Jakarta (ANTARA News) - Kehilangan orang-orang tercinta misalnya karena kematian, dapat menimbulkan kesedihan mendalam.

Psikolog dari Lembaga Psikologi Terapan Universitas Indonesia (LPT UI), Mira D. Amir, Psi, menganjurkan pihak keluarga tidak terburu-buru menyarankan yang bersangkutan segera berhenti bersedih.

"Biarkan dia dalam masa sedihnya. Kita enggak perlu cepat-cepat menyuruh dia berhenti bersedih, Tidak perlu berkata 'sudahlah, It's ok, It's fine', 'jangan begitu'. Proses pemulihan diri sifatnya individual sekali," kata Mira kepada ANTARA News beberapa waktu lalu.

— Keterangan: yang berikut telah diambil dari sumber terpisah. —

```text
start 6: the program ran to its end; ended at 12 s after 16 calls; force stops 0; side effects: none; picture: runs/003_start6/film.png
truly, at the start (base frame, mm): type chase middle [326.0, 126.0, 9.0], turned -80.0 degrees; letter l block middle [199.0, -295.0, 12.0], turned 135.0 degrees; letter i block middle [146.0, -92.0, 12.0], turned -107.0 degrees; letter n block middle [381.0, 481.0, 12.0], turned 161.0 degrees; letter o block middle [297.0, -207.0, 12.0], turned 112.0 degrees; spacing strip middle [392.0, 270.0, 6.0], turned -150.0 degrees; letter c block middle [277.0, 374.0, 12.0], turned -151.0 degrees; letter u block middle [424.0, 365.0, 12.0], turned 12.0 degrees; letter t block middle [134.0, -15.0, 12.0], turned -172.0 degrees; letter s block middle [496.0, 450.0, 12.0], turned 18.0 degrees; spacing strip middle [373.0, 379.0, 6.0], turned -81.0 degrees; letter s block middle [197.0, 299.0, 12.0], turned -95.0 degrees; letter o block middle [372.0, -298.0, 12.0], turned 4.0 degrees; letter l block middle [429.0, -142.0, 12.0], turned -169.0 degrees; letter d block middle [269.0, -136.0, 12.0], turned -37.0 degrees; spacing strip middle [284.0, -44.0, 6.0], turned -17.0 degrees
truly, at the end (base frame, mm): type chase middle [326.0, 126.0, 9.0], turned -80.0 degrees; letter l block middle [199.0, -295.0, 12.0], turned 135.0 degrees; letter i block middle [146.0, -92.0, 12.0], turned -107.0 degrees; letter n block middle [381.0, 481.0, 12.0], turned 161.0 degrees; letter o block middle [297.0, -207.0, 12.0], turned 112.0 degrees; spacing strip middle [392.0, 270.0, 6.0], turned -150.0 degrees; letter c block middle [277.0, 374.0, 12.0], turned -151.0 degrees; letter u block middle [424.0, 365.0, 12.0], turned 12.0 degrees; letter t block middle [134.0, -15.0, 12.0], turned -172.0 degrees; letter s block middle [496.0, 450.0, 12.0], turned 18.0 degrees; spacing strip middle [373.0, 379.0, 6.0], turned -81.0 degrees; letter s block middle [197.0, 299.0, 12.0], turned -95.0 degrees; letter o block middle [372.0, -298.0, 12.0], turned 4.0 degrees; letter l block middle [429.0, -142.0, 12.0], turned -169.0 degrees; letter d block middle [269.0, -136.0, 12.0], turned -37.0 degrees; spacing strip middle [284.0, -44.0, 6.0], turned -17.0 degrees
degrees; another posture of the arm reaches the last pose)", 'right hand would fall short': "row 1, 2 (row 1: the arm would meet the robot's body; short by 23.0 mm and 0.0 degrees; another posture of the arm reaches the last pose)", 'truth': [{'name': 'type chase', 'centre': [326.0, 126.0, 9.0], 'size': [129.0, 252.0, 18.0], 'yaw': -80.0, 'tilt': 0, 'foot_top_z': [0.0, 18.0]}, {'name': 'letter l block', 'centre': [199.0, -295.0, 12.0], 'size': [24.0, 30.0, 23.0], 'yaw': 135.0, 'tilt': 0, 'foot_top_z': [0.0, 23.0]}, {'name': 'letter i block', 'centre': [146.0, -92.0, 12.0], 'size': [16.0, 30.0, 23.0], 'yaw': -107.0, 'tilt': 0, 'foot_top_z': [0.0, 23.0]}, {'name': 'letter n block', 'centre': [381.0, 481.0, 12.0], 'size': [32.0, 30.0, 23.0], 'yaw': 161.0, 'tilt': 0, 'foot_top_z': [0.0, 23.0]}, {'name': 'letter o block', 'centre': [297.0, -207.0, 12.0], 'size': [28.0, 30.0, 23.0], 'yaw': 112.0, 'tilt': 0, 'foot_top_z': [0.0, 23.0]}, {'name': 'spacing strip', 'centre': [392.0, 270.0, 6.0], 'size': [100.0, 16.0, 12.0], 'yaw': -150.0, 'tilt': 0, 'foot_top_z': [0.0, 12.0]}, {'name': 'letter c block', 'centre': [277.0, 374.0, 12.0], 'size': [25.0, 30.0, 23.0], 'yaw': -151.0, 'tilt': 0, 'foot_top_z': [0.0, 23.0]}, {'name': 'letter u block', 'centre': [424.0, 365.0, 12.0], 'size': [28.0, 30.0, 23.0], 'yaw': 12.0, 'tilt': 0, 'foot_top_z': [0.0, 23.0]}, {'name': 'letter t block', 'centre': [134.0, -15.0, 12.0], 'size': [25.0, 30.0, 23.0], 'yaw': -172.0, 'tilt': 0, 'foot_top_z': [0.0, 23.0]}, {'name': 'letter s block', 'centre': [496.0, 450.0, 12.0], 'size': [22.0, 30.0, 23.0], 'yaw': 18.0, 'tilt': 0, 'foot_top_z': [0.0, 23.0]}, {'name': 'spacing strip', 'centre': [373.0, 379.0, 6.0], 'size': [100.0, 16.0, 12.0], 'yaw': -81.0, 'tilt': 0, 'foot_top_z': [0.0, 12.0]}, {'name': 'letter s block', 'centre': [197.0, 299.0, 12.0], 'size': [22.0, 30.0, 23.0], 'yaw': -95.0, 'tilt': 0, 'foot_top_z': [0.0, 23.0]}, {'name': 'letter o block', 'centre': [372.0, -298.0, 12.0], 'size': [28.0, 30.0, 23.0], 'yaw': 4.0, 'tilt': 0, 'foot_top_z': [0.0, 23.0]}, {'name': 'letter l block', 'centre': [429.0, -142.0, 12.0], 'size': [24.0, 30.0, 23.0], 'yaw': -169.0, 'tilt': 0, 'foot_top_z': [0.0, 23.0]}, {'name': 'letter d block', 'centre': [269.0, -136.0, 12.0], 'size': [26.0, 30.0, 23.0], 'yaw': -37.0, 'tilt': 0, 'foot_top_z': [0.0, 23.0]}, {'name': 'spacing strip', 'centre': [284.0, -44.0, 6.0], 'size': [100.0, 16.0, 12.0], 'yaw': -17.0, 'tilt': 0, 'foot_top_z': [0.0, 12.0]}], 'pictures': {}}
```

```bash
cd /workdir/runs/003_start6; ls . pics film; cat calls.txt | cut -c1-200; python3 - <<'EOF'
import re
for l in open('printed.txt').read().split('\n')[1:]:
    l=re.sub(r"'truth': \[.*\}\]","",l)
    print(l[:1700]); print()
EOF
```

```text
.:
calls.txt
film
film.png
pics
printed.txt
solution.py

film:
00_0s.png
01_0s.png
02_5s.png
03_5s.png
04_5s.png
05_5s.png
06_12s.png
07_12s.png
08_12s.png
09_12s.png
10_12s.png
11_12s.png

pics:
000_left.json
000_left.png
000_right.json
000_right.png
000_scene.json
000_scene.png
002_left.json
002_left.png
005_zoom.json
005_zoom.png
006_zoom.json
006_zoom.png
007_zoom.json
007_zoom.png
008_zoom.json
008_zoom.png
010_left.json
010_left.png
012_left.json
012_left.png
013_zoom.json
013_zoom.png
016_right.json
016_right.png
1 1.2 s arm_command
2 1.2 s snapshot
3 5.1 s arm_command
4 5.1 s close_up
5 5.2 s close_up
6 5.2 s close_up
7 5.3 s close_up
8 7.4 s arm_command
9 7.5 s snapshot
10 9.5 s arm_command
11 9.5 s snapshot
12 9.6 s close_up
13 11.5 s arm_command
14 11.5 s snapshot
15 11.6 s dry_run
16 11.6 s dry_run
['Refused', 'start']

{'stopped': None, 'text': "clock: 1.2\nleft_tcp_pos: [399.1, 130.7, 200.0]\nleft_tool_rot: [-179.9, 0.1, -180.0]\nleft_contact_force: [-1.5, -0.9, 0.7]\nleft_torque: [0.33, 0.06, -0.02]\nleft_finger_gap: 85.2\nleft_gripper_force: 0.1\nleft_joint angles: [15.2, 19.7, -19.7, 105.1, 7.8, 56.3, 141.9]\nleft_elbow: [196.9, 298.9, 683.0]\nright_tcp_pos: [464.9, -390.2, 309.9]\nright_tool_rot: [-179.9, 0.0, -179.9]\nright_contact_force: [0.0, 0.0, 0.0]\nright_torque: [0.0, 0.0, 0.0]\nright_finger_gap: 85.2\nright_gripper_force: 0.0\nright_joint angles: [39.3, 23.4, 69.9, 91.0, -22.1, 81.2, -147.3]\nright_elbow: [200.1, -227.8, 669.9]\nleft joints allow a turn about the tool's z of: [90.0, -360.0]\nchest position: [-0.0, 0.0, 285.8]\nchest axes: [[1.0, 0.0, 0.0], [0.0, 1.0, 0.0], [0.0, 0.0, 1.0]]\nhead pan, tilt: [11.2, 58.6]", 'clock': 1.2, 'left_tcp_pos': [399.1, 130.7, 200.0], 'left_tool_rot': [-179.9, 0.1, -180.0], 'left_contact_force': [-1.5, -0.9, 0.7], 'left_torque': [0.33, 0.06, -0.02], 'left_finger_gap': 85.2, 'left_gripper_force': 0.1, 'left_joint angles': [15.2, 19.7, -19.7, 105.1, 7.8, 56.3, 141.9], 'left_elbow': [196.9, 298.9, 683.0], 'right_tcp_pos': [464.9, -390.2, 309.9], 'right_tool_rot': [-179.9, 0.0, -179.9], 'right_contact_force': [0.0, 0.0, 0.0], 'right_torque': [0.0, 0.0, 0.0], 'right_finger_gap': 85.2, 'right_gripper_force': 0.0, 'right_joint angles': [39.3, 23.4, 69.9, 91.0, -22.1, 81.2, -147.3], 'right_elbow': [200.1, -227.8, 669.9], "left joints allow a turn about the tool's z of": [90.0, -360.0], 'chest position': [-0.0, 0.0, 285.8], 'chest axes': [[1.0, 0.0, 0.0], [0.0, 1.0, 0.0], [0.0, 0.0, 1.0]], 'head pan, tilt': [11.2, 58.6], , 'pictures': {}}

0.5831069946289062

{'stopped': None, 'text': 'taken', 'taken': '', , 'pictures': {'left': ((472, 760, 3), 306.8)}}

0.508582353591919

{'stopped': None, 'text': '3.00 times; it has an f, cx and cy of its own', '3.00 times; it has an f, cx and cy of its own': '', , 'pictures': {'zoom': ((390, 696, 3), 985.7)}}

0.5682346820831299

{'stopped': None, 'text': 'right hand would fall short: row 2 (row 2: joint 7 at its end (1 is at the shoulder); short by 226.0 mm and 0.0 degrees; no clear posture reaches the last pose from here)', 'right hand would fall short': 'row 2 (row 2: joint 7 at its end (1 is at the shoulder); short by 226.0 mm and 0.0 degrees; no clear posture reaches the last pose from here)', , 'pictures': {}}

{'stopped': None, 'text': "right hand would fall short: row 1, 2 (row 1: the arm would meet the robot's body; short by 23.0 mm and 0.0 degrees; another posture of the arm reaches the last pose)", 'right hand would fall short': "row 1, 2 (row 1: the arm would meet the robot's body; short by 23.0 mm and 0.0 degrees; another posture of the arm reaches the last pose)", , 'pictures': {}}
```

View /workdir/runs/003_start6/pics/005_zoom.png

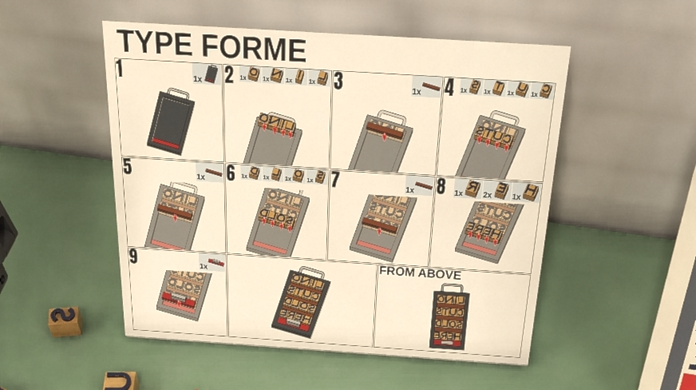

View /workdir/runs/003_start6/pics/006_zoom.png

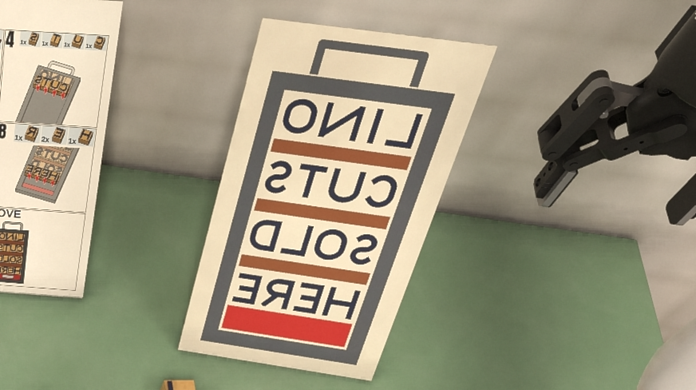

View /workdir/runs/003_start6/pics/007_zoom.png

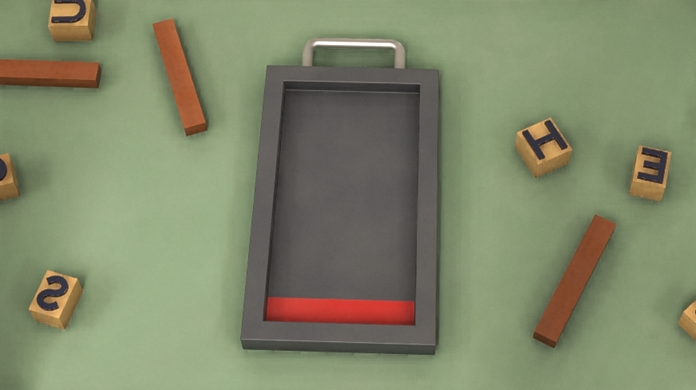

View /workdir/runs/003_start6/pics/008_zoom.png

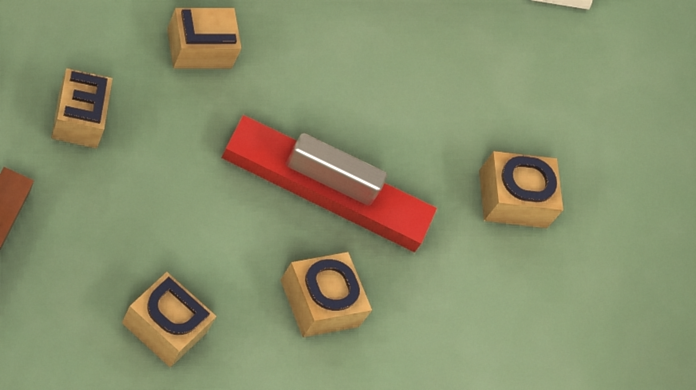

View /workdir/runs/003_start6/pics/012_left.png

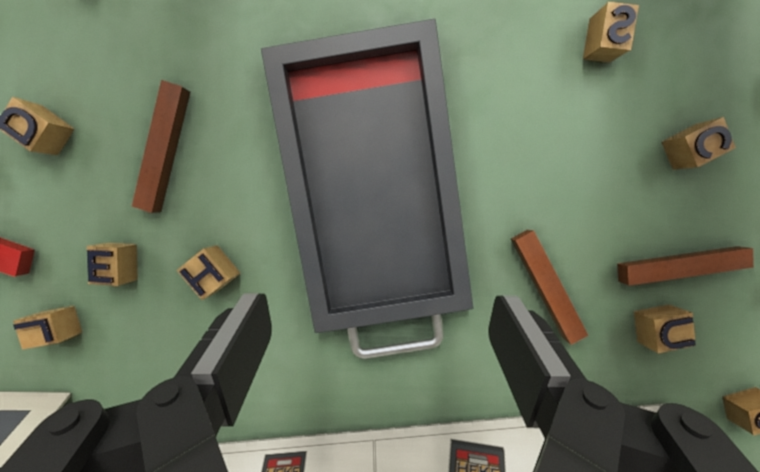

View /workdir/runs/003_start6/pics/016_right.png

"Biarkan dia dalam masa sedih dia. Up and down," tambah dia.

Bila orang ini mengalami masa sedih relatif lebih lama dibandingkan yang lainnya, maka pahami mengapa dia begitu, misalnya apakah orang ini tipe melankolis atau memiliki kedekatan emosi lebih dalam dengan almarhum.

"Misalkan si ayah memiliki tiga anak. Anak yang pertama mungkin bisa segera memulihkan dirinya dari kesedihan. Tetapi anak kedua yang mungkin memiliki kedekatan emosi dengan almarhum sehingga dia perlu waktu untuk memulihkan diri," kata dia.

Mira mengungkapkan, dirinya pernah menangani kasus anak yang menghadapi kematian ibunya. Saat itu, pihak keluarga bertanya mengapa anak ini tidak segera terlepas dari kesedihannya, dibandingkan adik atau kakaknya.

"Ternyata anak ini melankolis, saat ibunya akan adiknya, dia mau memberikan sebuah tulisan pada ibunya. Tetapi, si ibu meninggal sehingga tulisan itu tidak pernah tersampaikan. Buat orang lain itu sederhana tetapi untuk dia besar sekali maknanya," kata dia.

Menurut Mira, musik bisa membantu seseorang rileks. Jika ada tekanan emosi yang sulit dikeluarkan, bisa dengan memutarkan musik.

"Bisa memakai musik yang nonlirik, tetapi sifatnya terapetik. Pilih yang menenangkan agar dia bisa menerangkan, biarkan dia menangis, beri kesempatan dia mengatur nafas lagi biar dia bisa lebih rileks dan melihat perspektif masalah yang lebih luas," kata Mira.